Tutti spiano tutti. Guardare nella vita degli altri è entrato nella antropologia del Paese. “Chiunque può farlo, e lo fa“, dice il ministro Crosetto oggi alle prese con un’altra grana non meno inquietante: Israele che spara sui caschi blu italiani. Una sfida all’Onu; fatto mai accaduto in passato. Un fatto impensabile o quantomeno inaspettato perché inconcepibile se non addirittura irrealistico. Ma tant’è, è accaduto. E non per caso, la stessa cosa si deve dedurre con l’attivismo delle spie nostrane. Un campionario di guardoni insospettabili. Come gli ultimi tre scoperti con le mani nella marmellata: il finanziere dell’antimafia con la passione per i dossier; l’hacker con le tasche piene di bitcoin; l’impiegato di banca naturalmente modello che ha ficcato il naso dentro seimila conti correnti più o meno eccellenti; il bancario spione, già che c’era, ha sfruculiato in 679 filiali di Intesa Sanpaolo, sparse in tutta Italia. La domanda sorge spontanea: lorsignori hanno fatto tutto da soli? C’è da dubitare. E poi: hanno avuto mandanti?
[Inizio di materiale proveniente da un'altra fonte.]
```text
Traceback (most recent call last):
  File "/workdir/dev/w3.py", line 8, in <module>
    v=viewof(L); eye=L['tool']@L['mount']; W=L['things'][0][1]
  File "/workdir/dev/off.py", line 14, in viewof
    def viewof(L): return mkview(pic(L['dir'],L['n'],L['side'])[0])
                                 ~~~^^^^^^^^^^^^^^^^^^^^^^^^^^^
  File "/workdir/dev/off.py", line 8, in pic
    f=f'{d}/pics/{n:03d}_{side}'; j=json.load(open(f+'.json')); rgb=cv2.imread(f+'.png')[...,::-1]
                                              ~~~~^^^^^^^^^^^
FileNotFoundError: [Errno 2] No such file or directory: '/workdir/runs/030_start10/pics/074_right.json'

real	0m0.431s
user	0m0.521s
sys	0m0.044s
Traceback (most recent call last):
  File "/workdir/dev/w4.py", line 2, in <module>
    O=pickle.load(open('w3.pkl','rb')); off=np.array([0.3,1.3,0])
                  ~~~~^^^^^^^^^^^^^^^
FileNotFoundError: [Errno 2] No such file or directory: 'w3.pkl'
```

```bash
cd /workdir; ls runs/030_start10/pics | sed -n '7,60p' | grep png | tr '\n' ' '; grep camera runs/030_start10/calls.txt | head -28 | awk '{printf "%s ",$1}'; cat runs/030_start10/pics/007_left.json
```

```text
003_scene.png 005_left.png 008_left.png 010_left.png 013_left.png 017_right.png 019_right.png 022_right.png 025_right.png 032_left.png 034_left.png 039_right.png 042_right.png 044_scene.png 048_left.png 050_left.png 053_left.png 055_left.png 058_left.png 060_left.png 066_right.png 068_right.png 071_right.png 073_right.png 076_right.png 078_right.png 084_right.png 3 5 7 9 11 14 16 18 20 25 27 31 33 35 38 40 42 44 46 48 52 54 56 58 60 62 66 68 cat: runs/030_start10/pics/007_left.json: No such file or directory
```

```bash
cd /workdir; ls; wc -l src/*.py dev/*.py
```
Un formidabile strumento di potere

Se è vero che i dati sono il nuovo petrolio della quarta rivoluzione industriale, gli accessi infedeli ai database che li contengono (e i relativi dossieraggi) cominciano a diventare il centro della Politica innescando, come sta già accadendo, la teoria dei complotti. In altre parole, questo patrimonio di dati è un formidabile strumento di Potere da usare in proprio per ricatti da mettere a disposizione di soggetti (finora) ignoti. E come osserva Augusto Minzolini, ciò apre scenari nuovi e allarmanti se non addirittura minacciosi. Certo, “un tempo era tutto più chiaro. Nell’ombra agivano anche soggetti istituzionali, magari deviati, come i servizi segreti”. Non è più così. Oggi, appunto, “tutti spiano tutti”, come dice il ministro friulano Luca Ciriani (il fratello Alessandro è l’attuale sindaco di Pordenone). Il che fa pensare a quanto possa essere destabilizzante un eventuale “mercato nero” dei dati sensibili. E vien da chiedersi: ma chi comanda realmente in questo Paese?

Caccia ai misteriosi mandanti

Anche il procuratore generale Raffaele Cantone – napoletano, magistrato e saggista, a lungo Consulente della Commissione parlamentare antimafia – sospetta che dietro ai manovali informatici (di norma gente comune) ci siano possibili “burattinai”. E con due guerre che ci coinvolgono – una ad est ed una a sud – è lecito domandarsi: quanti sono quelli che non conosciamo? Perché, su richiesta di chi, con quali finalità, lorsignori si danno da fare? La caccia ai possibili mandanti è doverosa e urgente.